Me preparé un choco frito al estilo alentejano -se me antojó con tanto hablar ayer de Portugal- un vaso de gazpacho fresquito, la botellita de fino de rigor y un pastel cordobés de postre. Poca cosa, como ven. Me senté en la biblioteca y leí un rato. «Estambul» de Orhan Pamuk.
Este libro siempre consigue dormirme sobre la página ocho o nueve. Ayer tampoco falló. Me despertó el ruido que hizo al caer a plomo en el suelo. Era la una. Me preparé el chocolate con bizcochos de cada noche para conciliar el sueño y me retiré a mi alcoba a descansar por fin.
Serían las tres de la madrugada cuando escuché un ruido estruendoso. Salté de la cama como un resorte. Bueno, me levanté a los diez minutos. Tampoco les voy a engañar. Somos amigos. Di diez o doce vueltas en la cama antes de abandonar los brazos de Morfeo y volver a la realidad.
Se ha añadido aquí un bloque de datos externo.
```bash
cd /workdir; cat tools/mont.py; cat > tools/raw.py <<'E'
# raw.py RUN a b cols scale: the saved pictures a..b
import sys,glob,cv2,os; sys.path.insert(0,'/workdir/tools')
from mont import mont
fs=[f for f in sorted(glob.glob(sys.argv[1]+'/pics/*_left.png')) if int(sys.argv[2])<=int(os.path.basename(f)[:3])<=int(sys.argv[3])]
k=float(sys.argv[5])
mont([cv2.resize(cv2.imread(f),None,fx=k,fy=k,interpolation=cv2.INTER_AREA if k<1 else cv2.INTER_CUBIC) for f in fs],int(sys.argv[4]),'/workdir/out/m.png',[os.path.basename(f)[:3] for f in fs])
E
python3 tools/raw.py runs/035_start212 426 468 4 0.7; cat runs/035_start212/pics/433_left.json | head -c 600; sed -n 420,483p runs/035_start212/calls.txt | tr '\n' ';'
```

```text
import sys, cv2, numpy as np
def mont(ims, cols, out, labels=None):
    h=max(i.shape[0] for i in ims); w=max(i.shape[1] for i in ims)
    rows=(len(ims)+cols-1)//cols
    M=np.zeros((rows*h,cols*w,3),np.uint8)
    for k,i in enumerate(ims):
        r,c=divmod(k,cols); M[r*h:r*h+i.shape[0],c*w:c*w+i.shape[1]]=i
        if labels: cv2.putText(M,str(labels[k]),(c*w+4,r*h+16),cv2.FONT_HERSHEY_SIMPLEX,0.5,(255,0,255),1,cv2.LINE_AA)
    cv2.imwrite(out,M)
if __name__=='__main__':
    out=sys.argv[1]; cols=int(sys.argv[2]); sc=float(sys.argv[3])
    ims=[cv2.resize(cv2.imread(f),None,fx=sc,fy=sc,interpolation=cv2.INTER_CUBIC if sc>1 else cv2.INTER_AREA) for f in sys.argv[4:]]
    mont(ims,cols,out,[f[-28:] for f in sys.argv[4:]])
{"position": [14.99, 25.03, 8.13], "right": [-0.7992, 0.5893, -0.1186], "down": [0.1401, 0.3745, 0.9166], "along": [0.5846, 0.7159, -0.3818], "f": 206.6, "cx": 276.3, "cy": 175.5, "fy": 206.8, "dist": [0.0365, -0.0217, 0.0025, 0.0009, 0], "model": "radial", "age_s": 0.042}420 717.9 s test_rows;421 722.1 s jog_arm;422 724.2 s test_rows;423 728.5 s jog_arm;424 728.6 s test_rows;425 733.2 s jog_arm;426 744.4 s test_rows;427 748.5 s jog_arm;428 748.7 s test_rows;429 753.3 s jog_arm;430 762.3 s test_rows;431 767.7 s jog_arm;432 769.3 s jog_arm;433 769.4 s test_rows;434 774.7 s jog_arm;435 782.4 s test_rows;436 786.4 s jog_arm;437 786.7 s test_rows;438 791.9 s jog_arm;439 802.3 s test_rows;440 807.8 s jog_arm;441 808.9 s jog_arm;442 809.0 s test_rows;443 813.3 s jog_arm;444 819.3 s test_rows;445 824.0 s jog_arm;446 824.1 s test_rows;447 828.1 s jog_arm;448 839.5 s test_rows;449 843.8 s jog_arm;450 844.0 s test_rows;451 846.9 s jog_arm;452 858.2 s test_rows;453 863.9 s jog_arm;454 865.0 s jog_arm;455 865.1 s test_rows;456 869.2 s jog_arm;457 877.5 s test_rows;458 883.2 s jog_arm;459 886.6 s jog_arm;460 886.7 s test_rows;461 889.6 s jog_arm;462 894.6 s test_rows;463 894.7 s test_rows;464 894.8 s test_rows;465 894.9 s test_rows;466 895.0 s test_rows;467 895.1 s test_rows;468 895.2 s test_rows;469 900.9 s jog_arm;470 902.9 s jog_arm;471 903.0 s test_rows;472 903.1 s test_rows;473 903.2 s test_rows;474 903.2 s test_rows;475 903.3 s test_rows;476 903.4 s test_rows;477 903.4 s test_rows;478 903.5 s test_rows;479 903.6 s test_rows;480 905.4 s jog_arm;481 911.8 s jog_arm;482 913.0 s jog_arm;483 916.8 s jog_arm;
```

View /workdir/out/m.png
En mitad de la noche oyendo ruidos intermitentes en un edificio de cinco plantas en el que estoy actualmente solo. Me puse la bata sobre el pijama y armado con el atizador de la chimenea de la biblioteca recorrí la casa. Nada ni nadie. Todo en su lugar. Plácido y tranquilo.
Me senté en mi sillón orejero, encendí una pipa, me serví un whisky -a estas horas ayuda más a razonar- y medité sobre qué hacer ante esta situación. La opción más conservadora -seguían escuchándose ruidos como si movieran muebles- era atrincherarse en casa y defender la posición
Pensé cruzar sofás y sillones y fortificar el vestíbulo en recuerdo de las líneas de Torres Vedras que con tanto brío y mayor suerte defendió el mayor James Fitz-Edwards en la Guerra Peninsular que es como los ingleses llaman a la Guerra de la Independencia porque ellos son así.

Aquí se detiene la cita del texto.